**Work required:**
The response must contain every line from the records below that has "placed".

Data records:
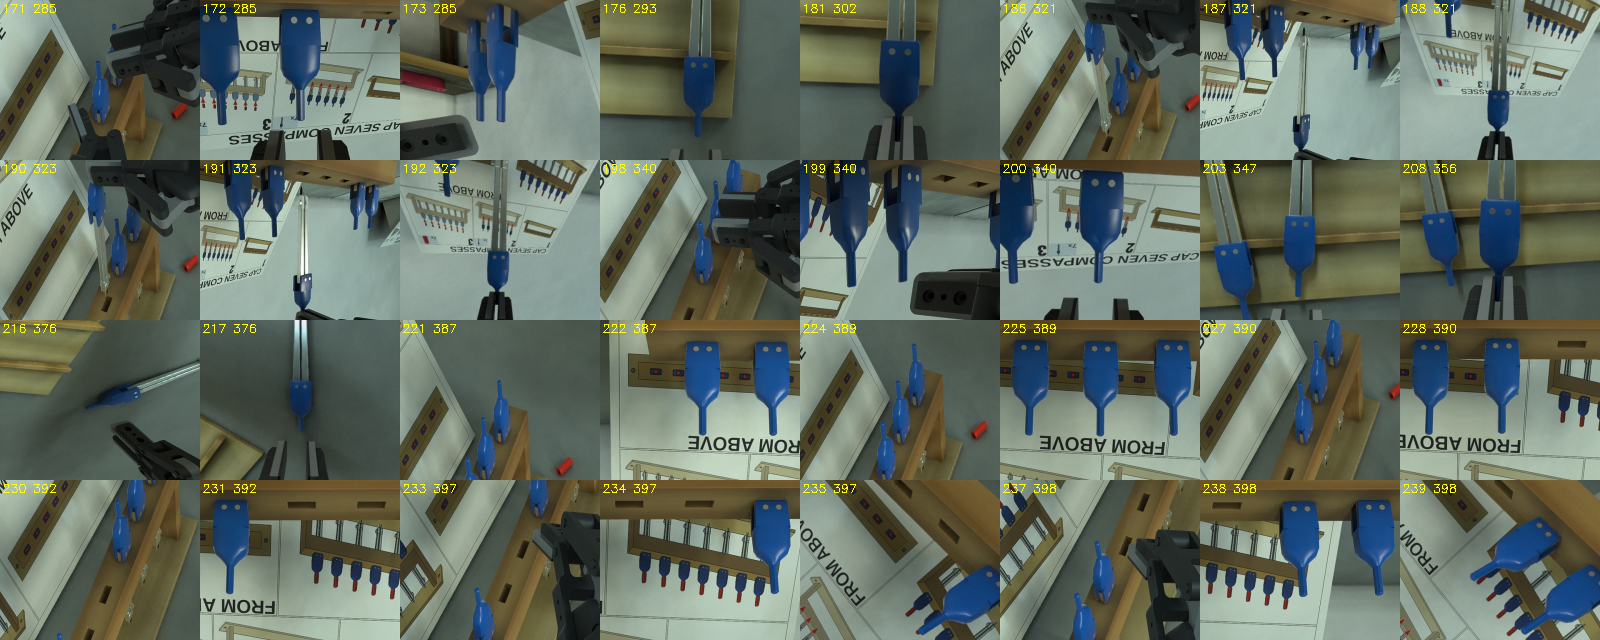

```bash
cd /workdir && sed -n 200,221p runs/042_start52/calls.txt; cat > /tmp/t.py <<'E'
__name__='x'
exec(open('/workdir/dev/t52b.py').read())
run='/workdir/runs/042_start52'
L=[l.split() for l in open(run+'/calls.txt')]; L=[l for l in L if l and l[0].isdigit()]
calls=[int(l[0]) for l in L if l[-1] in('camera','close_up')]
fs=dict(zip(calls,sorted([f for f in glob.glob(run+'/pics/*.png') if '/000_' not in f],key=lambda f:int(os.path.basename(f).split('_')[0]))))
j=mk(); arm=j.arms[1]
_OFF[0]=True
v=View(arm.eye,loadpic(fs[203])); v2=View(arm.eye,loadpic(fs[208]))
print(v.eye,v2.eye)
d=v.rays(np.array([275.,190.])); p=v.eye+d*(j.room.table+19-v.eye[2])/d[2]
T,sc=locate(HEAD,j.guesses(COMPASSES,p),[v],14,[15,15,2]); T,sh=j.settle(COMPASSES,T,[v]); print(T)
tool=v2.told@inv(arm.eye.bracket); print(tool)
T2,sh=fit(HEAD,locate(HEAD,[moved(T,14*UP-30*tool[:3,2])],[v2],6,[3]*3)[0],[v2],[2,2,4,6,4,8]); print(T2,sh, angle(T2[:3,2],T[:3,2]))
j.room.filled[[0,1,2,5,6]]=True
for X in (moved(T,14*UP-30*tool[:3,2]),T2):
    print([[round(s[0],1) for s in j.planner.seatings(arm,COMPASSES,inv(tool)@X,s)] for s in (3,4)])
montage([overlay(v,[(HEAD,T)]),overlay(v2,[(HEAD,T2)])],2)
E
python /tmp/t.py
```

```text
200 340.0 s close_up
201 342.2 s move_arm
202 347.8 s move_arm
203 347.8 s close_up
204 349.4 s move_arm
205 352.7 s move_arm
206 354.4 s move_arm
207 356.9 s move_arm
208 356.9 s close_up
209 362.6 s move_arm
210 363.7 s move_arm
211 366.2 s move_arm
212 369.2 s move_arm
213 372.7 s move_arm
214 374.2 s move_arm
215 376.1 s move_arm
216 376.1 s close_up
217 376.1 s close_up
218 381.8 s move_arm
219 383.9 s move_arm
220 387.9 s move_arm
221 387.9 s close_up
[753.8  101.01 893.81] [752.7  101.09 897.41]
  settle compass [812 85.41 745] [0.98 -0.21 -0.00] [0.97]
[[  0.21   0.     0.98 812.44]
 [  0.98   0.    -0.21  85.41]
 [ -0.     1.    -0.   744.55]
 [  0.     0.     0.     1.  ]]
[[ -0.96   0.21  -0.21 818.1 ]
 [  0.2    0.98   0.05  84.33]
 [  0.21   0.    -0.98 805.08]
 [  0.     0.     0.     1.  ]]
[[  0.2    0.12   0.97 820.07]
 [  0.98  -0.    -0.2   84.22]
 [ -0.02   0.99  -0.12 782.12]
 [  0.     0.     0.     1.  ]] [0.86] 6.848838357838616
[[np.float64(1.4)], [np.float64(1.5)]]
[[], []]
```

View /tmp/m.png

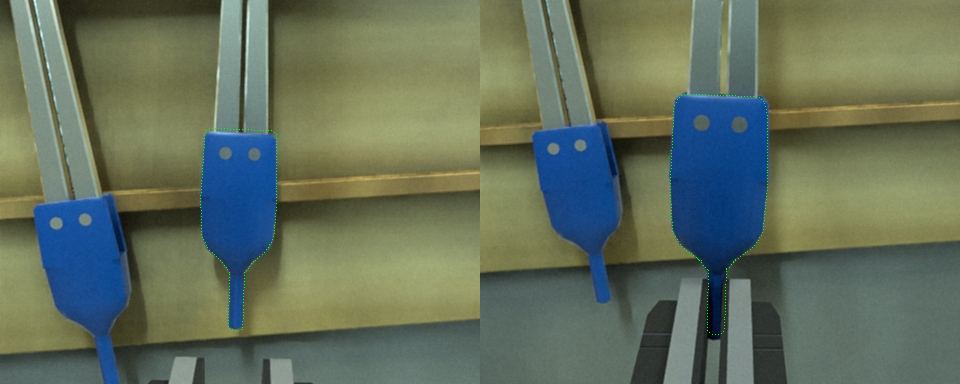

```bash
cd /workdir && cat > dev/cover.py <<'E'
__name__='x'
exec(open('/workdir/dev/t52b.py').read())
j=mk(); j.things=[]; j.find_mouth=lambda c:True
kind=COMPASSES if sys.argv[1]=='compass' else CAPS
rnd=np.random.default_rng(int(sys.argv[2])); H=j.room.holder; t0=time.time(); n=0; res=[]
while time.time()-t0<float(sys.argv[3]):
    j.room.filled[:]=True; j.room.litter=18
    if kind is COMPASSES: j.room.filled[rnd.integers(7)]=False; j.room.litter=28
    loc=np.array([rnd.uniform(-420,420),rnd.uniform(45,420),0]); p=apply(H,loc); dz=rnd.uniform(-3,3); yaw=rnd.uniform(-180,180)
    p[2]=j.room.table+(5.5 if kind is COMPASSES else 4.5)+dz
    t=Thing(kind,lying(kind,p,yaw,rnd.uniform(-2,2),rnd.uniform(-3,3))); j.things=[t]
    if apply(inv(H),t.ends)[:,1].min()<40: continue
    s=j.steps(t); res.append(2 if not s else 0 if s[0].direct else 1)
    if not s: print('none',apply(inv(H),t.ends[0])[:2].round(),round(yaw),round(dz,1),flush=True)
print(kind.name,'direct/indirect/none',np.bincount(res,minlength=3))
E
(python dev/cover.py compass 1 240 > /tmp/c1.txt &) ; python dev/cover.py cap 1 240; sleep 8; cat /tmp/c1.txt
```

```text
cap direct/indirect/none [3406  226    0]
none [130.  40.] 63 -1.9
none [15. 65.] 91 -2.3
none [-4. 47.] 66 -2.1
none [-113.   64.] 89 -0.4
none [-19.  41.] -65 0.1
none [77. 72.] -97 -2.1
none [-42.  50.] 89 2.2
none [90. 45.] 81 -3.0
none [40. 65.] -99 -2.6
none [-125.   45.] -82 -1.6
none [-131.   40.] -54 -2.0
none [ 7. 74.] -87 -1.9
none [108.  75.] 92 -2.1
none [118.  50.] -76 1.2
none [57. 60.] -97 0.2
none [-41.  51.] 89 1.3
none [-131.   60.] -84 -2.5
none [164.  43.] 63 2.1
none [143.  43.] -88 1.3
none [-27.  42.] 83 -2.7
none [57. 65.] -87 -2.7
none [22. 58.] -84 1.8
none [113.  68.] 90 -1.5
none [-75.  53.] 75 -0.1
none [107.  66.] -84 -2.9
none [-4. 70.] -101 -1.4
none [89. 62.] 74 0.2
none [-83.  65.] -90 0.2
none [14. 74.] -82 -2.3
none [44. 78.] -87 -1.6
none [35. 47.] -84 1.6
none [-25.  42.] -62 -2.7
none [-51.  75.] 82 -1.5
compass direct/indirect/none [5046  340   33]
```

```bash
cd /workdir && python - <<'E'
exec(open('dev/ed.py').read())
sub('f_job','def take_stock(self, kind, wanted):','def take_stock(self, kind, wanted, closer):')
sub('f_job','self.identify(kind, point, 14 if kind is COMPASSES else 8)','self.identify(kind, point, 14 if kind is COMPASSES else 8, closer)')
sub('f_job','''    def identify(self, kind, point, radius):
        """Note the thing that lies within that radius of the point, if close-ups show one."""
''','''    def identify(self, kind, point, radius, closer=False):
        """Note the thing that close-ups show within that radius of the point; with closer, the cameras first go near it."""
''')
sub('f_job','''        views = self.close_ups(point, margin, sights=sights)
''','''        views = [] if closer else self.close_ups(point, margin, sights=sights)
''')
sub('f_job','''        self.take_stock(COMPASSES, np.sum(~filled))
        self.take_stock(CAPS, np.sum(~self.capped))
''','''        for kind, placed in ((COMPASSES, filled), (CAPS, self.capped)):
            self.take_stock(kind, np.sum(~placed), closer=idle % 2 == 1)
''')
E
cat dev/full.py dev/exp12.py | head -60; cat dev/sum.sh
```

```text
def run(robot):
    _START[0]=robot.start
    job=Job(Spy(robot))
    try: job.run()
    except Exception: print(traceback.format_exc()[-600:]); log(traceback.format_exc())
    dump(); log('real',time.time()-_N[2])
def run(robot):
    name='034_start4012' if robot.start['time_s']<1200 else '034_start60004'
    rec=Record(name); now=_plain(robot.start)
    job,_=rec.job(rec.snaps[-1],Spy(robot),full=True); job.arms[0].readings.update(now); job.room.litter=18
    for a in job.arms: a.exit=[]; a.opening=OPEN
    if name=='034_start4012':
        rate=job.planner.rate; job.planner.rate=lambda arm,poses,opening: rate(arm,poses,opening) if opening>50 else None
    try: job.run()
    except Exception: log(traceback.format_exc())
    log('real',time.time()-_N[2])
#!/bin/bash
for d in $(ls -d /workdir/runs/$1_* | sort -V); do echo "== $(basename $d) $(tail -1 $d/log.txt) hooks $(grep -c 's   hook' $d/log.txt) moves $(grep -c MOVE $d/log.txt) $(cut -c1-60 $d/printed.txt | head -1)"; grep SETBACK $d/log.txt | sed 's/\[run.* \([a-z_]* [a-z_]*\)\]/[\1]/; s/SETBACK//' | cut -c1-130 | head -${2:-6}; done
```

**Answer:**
''','''        for kind, placed in ((COMPASSES, filled), (CAPS, self.capped)):
            self.take_stock(kind, np.sum(~placed), closer=idle % 2 == 1)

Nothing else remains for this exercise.